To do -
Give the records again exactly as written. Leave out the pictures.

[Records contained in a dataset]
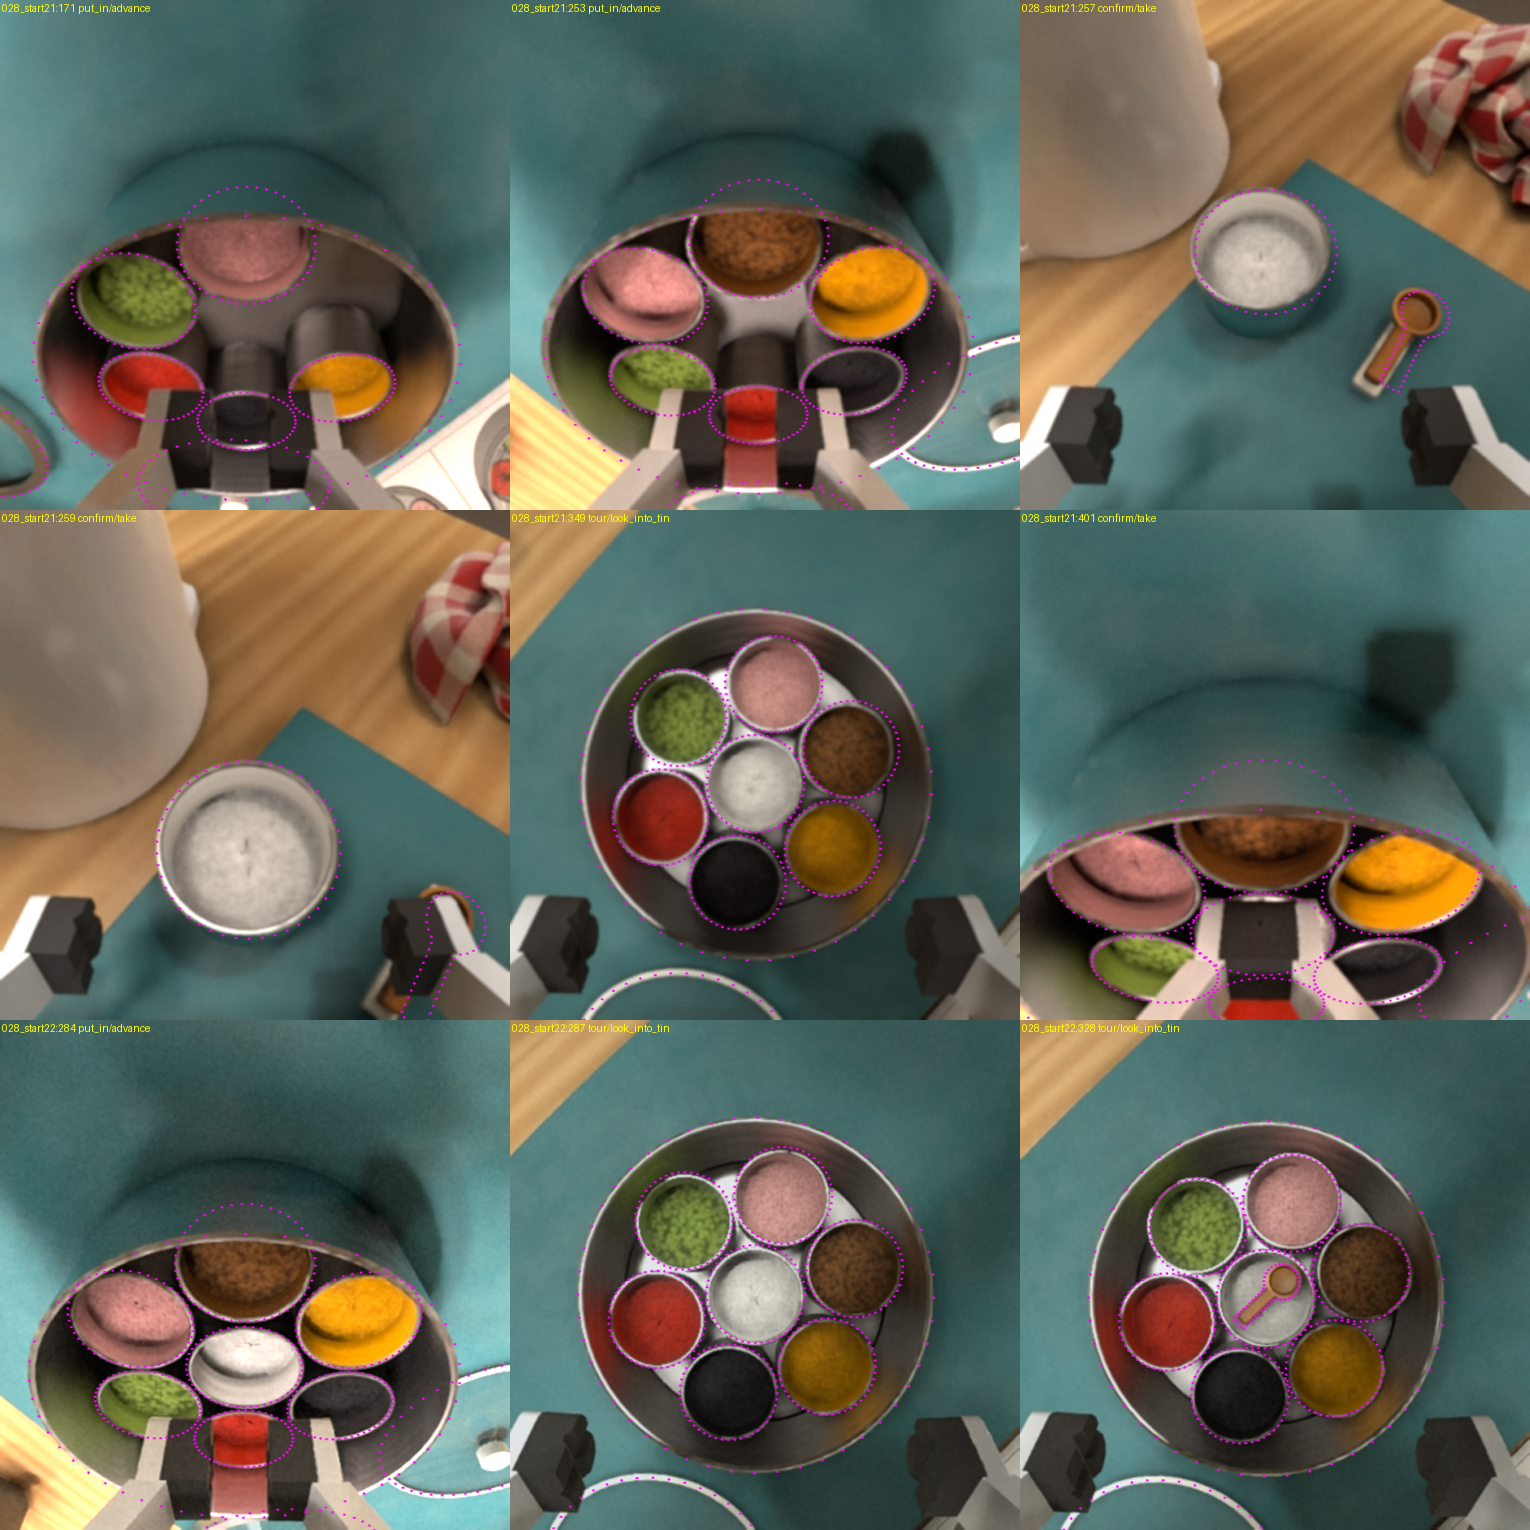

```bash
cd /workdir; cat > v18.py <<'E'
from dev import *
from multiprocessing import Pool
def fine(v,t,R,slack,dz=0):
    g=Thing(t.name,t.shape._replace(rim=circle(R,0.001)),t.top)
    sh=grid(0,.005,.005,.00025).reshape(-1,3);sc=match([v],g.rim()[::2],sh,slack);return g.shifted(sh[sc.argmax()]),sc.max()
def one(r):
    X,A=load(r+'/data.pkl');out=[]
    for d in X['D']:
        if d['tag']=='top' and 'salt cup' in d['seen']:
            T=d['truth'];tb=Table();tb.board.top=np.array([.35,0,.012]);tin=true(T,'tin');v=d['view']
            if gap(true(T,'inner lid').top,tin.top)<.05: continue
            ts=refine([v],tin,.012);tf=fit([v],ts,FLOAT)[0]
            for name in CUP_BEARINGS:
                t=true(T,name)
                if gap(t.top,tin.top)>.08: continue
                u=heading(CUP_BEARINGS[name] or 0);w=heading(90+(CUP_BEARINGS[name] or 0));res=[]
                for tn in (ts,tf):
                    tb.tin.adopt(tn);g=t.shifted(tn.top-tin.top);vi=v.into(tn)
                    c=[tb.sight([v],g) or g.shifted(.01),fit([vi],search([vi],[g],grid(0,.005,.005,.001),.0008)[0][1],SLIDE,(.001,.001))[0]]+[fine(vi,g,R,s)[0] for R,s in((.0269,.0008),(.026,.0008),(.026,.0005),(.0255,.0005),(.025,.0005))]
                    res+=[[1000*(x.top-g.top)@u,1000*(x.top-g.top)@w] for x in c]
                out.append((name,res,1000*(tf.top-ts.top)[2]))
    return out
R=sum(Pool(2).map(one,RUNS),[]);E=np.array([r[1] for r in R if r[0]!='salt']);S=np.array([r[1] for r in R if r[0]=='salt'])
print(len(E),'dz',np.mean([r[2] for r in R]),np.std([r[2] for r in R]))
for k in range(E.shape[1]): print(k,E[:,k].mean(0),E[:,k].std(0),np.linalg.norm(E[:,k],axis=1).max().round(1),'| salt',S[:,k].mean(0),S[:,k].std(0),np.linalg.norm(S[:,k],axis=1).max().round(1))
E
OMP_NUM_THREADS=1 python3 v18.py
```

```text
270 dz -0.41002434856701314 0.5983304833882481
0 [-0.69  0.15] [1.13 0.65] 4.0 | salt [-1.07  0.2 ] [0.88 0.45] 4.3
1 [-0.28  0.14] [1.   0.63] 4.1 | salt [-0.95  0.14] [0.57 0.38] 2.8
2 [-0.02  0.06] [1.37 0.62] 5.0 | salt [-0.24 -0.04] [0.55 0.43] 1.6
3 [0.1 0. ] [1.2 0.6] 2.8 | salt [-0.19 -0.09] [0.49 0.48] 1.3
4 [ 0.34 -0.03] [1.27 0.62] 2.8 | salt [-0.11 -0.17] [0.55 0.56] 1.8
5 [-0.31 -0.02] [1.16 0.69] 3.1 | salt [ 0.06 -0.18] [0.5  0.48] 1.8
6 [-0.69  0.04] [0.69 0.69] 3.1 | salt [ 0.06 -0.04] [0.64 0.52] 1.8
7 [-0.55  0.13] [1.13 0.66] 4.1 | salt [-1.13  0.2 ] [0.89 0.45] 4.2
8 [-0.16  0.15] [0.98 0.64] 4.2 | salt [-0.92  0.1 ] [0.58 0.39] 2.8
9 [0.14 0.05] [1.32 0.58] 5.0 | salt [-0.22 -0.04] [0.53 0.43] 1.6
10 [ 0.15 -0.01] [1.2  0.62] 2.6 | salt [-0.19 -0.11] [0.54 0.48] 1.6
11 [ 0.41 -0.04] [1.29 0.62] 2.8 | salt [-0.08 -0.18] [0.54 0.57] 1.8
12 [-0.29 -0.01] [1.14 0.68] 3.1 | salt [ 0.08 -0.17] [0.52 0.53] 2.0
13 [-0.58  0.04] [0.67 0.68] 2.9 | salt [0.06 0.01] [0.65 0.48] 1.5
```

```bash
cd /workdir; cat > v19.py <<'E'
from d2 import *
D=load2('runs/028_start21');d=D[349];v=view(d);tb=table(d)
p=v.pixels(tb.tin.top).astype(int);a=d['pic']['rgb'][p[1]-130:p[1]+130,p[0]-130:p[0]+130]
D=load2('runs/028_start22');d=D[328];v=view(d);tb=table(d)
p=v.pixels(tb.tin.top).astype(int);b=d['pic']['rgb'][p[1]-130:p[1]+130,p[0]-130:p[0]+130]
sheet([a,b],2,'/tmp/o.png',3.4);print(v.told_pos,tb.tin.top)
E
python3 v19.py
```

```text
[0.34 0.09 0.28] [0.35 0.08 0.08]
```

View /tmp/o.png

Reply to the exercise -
```bash
cd /workdir; cat > v18.py <<'E'
from dev import *
from multiprocessing import Pool
def fine(v,t,R,slack,dz=0):
    g=Thing(t.name,t.shape._replace(rim=circle(R,0.001)),t.top)
    sh=grid(0,.005,.005,.00025).reshape(-1,3);sc=match([v],g.rim()[::2],sh,slack);return g.shifted(sh[sc.argmax()]),sc.max()
def one(r):
    X,A=load(r+'/data.pkl');out=[]
    for d in X['D']:
        if d['tag']=='top' and 'salt cup' in d['seen']:
            T=d['truth'];tb=Table();tb.board.top=np.array([.35,0,.012]);tin=true(T,'tin');v=d['view']
            if gap(true(T,'inner lid').top,tin.top)<.05: continue
            ts=refine([v],tin,.012);tf=fit([v],ts,FLOAT)[0]
            for name in CUP_BEARINGS:
                t=true(T,name)
                if gap(t.top,tin.top)>.08: continue
                u=heading(CUP_BEARINGS[name] or 0);w=heading(90+(CUP_BEARINGS[name] or 0));res=[]
                for tn in (ts,tf):
                    tb.tin.adopt(tn);g=t.shifted(tn.top-tin.top);vi=v.into(tn)
                    c=[tb.sight([v],g) or g.shifted(.01),fit([vi],search([vi],[g],grid(0,.005,.005,.001),.0008)[0][1],SLIDE,(.001,.001))[0]]+[fine(vi,g,R,s)[0] for R,s in((.0269,.0008),(.026,.0008),(.026,.0005),(.0255,.0005),(.025,.0005))]
                    res+=[[1000*(x.top-g.top)@u,1000*(x.top-g.top)@w] for x in c]
                out.append((name,res,1000*(tf.top-ts.top)[2]))
    return out
R=sum(Pool(2).map(one,RUNS),[]);E=np.array([r[1] for r in R if r[0]!='salt']);S=np.array([r[1] for r in R if r[0]=='salt'])
print(len(E),'dz',np.mean([r[2] for r in R]),np.std([r[2] for r in R]))
for k in range(E.shape[1]): print(k,E[:,k].mean(0),E[:,k].std(0),np.linalg.norm(E[:,k],axis=1).max().round(1),'| salt',S[:,k].mean(0),S[:,k].std(0),np.linalg.norm(S[:,k],axis=1).max().round(1))
E
OMP_NUM_THREADS=1 python3 v18.py
```

```text
270 dz -0.41002434856701314 0.5983304833882481
0 [-0.69  0.15] [1.13 0.65] 4.0 | salt [-1.07  0.2 ] [0.88 0.45] 4.3
1 [-0.28  0.14] [1.   0.63] 4.1 | salt [-0.95  0.14] [0.57 0.38] 2.8
2 [-0.02  0.06] [1.37 0.62] 5.0 | salt [-0.24 -0.04] [0.55 0.43] 1.6
3 [0.1 0. ] [1.2 0.6] 2.8 | salt [-0.19 -0.09] [0.49 0.48] 1.3
4 [ 0.34 -0.03] [1.27 0.62] 2.8 | salt [-0.11 -0.17] [0.55 0.56] 1.8
5 [-0.31 -0.02] [1.16 0.69] 3.1 | salt [ 0.06 -0.18] [0.5  0.48] 1.8
6 [-0.69  0.04] [0.69 0.69] 3.1 | salt [ 0.06 -0.04] [0.64 0.52] 1.8
7 [-0.55  0.13] [1.13 0.66] 4.1 | salt [-1.13  0.2 ] [0.89 0.45] 4.2
8 [-0.16  0.15] [0.98 0.64] 4.2 | salt [-0.92  0.1 ] [0.58 0.39] 2.8
9 [0.14 0.05] [1.32 0.58] 5.0 | salt [-0.22 -0.04] [0.53 0.43] 1.6
10 [ 0.15 -0.01] [1.2  0.62] 2.6 | salt [-0.19 -0.11] [0.54 0.48] 1.6
11 [ 0.41 -0.04] [1.29 0.62] 2.8 | salt [-0.08 -0.18] [0.54 0.57] 1.8
12 [-0.29 -0.01] [1.14 0.68] 3.1 | salt [ 0.08 -0.17] [0.52 0.53] 2.0
13 [-0.58  0.04] [0.67 0.68] 2.9 | salt [0.06 0.01] [0.65 0.48] 1.5
```

```bash
cd /workdir; cat > v19.py <<'E'
from d2 import *
D=load2('runs/028_start21');d=D[349];v=view(d);tb=table(d)
p=v.pixels(tb.tin.top).astype(int);a=d['pic']['rgb'][p[1]-130:p[1]+130,p[0]-130:p[0]+130]
D=load2('runs/028_start22');d=D[328];v=view(d);tb=table(d)
p=v.pixels(tb.tin.top).astype(int);b=d['pic']['rgb'][p[1]-130:p[1]+130,p[0]-130:p[0]+130]
sheet([a,b],2,'/tmp/o.png',3.4);print(v.told_pos,tb.tin.top)
E
python3 v19.py
```

```text
[0.34 0.09 0.28] [0.35 0.08 0.08]
```

View /tmp/o.png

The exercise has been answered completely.